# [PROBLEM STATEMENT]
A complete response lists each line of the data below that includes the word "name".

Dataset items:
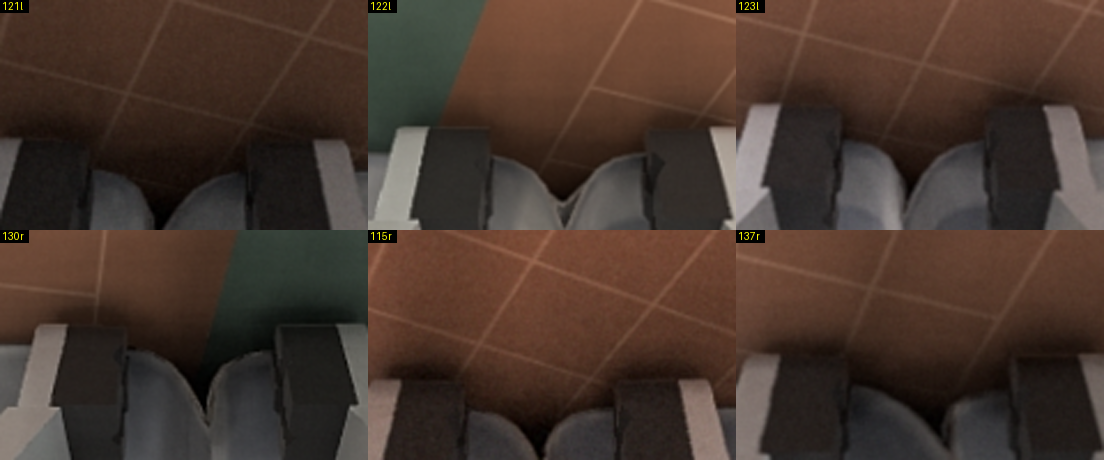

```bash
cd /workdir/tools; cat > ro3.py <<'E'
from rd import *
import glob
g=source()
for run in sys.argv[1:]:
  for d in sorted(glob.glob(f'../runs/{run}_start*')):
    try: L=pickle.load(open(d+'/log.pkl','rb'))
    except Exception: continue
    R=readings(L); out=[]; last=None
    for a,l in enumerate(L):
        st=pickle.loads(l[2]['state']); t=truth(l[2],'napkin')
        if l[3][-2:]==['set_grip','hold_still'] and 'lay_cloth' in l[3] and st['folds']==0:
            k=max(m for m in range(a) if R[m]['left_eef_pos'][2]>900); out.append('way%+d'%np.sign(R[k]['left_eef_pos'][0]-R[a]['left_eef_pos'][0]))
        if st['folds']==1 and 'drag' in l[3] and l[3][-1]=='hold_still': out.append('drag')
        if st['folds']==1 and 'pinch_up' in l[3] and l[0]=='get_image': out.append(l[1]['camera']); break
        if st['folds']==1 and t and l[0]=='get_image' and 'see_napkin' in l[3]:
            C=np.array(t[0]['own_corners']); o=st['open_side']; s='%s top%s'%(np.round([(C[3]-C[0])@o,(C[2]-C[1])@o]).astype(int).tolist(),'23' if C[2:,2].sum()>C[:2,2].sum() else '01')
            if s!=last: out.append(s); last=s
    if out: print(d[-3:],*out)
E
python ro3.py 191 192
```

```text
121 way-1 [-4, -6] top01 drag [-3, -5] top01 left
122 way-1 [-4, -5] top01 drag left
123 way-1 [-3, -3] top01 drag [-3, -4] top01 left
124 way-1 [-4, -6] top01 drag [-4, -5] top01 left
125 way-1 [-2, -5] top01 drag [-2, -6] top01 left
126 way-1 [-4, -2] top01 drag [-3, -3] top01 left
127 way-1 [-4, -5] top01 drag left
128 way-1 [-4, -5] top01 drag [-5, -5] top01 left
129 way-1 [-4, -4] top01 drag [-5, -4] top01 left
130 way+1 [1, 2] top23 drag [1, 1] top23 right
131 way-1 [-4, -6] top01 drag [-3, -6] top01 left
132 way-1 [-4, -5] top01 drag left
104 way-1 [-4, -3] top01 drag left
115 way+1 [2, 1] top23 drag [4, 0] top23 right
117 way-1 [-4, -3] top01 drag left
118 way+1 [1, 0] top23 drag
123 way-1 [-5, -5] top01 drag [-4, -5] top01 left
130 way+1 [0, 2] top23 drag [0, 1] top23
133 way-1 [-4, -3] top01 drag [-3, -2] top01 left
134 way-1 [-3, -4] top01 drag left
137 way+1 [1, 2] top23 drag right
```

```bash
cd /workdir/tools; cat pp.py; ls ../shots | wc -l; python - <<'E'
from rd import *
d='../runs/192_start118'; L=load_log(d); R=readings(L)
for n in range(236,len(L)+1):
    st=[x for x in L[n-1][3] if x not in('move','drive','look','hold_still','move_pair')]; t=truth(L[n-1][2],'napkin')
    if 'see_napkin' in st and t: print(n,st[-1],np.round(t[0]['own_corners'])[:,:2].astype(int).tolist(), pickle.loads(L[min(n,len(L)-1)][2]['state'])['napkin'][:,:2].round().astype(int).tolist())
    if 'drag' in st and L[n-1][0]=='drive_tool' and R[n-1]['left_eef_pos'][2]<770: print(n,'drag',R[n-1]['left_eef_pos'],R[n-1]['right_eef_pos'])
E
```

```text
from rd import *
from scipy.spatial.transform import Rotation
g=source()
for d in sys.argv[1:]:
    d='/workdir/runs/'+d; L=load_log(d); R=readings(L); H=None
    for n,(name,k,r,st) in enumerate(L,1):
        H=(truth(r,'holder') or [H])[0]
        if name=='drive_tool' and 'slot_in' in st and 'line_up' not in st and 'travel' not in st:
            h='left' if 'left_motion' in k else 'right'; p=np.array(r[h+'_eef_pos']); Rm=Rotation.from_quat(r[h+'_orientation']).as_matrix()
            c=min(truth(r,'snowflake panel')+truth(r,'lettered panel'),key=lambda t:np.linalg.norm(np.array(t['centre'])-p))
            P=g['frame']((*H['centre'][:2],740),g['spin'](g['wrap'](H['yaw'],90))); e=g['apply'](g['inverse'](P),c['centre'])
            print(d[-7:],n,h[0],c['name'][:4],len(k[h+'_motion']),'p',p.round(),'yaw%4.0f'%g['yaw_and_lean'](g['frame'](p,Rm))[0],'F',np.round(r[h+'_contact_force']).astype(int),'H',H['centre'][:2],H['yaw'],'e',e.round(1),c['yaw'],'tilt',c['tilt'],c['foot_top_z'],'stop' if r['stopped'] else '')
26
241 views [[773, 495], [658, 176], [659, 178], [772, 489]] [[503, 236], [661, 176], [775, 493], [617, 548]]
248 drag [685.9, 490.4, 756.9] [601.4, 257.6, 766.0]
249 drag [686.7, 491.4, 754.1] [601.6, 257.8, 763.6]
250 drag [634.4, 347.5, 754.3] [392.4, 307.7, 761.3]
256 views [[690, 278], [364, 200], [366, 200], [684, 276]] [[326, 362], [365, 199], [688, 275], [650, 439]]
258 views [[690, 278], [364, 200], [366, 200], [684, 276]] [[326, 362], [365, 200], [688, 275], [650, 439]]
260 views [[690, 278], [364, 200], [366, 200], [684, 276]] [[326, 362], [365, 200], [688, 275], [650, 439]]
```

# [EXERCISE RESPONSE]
    for n,(name,k,r,st) in enumerate(L,1):
        if name=='drive_tool' and 'slot_in' in st and 'line_up' not in st and 'travel' not in st:
            print(d[-7:],n,h[0],c['name'][:4],len(k[h+'_motion']),'p',p.round(),'yaw%4.0f'%g['yaw_and_lean'](g['frame'](p,Rm))[0],'F',np.round(r[h+'_contact_force']).astype(int),'H',H['centre'][:2],H['yaw'],'e',e.round(1),c['yaw'],'tilt',c['tilt'],c['foot_top_z'],'stop' if r['stopped'] else '')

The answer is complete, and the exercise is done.